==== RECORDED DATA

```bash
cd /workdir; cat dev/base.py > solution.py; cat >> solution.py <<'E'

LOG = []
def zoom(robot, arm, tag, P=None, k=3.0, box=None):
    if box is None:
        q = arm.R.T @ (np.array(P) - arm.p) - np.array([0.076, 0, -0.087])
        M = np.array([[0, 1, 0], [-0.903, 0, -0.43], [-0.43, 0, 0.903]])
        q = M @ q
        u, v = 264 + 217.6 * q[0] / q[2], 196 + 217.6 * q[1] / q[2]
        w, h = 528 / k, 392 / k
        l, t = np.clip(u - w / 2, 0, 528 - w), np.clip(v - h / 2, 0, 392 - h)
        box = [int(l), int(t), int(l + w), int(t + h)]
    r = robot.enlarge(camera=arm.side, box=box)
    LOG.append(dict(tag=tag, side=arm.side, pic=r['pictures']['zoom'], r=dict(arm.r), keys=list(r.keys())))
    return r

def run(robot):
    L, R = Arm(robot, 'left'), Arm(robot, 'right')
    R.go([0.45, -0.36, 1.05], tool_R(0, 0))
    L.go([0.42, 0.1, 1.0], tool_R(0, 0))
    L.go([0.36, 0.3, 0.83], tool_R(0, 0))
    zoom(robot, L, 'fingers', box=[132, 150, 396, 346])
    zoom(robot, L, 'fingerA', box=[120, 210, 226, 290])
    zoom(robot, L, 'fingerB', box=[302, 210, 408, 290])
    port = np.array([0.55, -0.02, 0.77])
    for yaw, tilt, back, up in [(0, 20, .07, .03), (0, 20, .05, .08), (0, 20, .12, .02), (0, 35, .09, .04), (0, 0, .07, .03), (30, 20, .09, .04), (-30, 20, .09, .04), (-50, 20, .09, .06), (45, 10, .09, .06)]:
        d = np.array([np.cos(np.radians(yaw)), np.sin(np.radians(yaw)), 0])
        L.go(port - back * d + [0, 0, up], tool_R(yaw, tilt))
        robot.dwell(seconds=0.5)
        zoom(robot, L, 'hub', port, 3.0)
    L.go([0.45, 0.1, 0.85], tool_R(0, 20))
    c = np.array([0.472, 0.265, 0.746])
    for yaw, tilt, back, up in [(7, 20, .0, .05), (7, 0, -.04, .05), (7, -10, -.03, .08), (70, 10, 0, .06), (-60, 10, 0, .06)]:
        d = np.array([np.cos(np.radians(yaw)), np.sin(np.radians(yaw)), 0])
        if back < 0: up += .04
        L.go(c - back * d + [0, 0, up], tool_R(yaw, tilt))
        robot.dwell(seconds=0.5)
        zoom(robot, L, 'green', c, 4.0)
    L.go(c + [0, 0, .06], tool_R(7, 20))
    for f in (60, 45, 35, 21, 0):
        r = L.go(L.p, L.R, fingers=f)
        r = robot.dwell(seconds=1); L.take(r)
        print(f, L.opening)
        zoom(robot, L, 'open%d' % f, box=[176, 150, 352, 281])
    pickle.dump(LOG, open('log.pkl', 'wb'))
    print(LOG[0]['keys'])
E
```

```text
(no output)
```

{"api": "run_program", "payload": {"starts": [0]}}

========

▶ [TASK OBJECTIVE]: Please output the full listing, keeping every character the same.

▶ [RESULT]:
```bash
cd /workdir; cat dev/base.py > solution.py; cat >> solution.py <<'E'

LOG = []
def zoom(robot, arm, tag, P=None, k=3.0, box=None):
    if box is None:
        q = arm.R.T @ (np.array(P) - arm.p) - np.array([0.076, 0, -0.087])
        M = np.array([[0, 1, 0], [-0.903, 0, -0.43], [-0.43, 0, 0.903]])
        q = M @ q
        u, v = 264 + 217.6 * q[0] / q[2], 196 + 217.6 * q[1] / q[2]
        w, h = 528 / k, 392 / k
        l, t = np.clip(u - w / 2, 0, 528 - w), np.clip(v - h / 2, 0, 392 - h)
        box = [int(l), int(t), int(l + w), int(t + h)]
    r = robot.enlarge(camera=arm.side, box=box)
    LOG.append(dict(tag=tag, side=arm.side, pic=r['pictures']['zoom'], r=dict(arm.r), keys=list(r.keys())))
    return r

def run(robot):
    L, R = Arm(robot, 'left'), Arm(robot, 'right')
    R.go([0.45, -0.36, 1.05], tool_R(0, 0))
    L.go([0.42, 0.1, 1.0], tool_R(0, 0))
    L.go([0.36, 0.3, 0.83], tool_R(0, 0))
    zoom(robot, L, 'fingers', box=[132, 150, 396, 346])
    zoom(robot, L, 'fingerA', box=[120, 210, 226, 290])
    zoom(robot, L, 'fingerB', box=[302, 210, 408, 290])
    port = np.array([0.55, -0.02, 0.77])
    for yaw, tilt, back, up in [(0, 20, .07, .03), (0, 20, .05, .08), (0, 20, .12, .02), (0, 35, .09, .04), (0, 0, .07, .03), (30, 20, .09, .04), (-30, 20, .09, .04), (-50, 20, .09, .06), (45, 10, .09, .06)]:
        d = np.array([np.cos(np.radians(yaw)), np.sin(np.radians(yaw)), 0])
        L.go(port - back * d + [0, 0, up], tool_R(yaw, tilt))
        robot.dwell(seconds=0.5)
        zoom(robot, L, 'hub', port, 3.0)
    L.go([0.45, 0.1, 0.85], tool_R(0, 20))
    c = np.array([0.472, 0.265, 0.746])
    for yaw, tilt, back, up in [(7, 20, .0, .05), (7, 0, -.04, .05), (7, -10, -.03, .08), (70, 10, 0, .06), (-60, 10, 0, .06)]:
        d = np.array([np.cos(np.radians(yaw)), np.sin(np.radians(yaw)), 0])
        if back < 0: up += .04
        L.go(c - back * d + [0, 0, up], tool_R(yaw, tilt))
        robot.dwell(seconds=0.5)
        zoom(robot, L, 'green', c, 4.0)
    L.go(c + [0, 0, .06], tool_R(7, 20))
    for f in (60, 45, 35, 21, 0):
        r = L.go(L.p, L.R, fingers=f)
        r = robot.dwell(seconds=1); L.take(r)
        print(f, L.opening)
        zoom(robot, L, 'open%d' % f, box=[176, 150, 352, 281])
    pickle.dump(LOG, open('log.pkl', 'wb'))
    print(LOG[0]['keys'])
E
```

```text
(no output)
```

{"api": "run_program", "payload": {"starts": [0]}}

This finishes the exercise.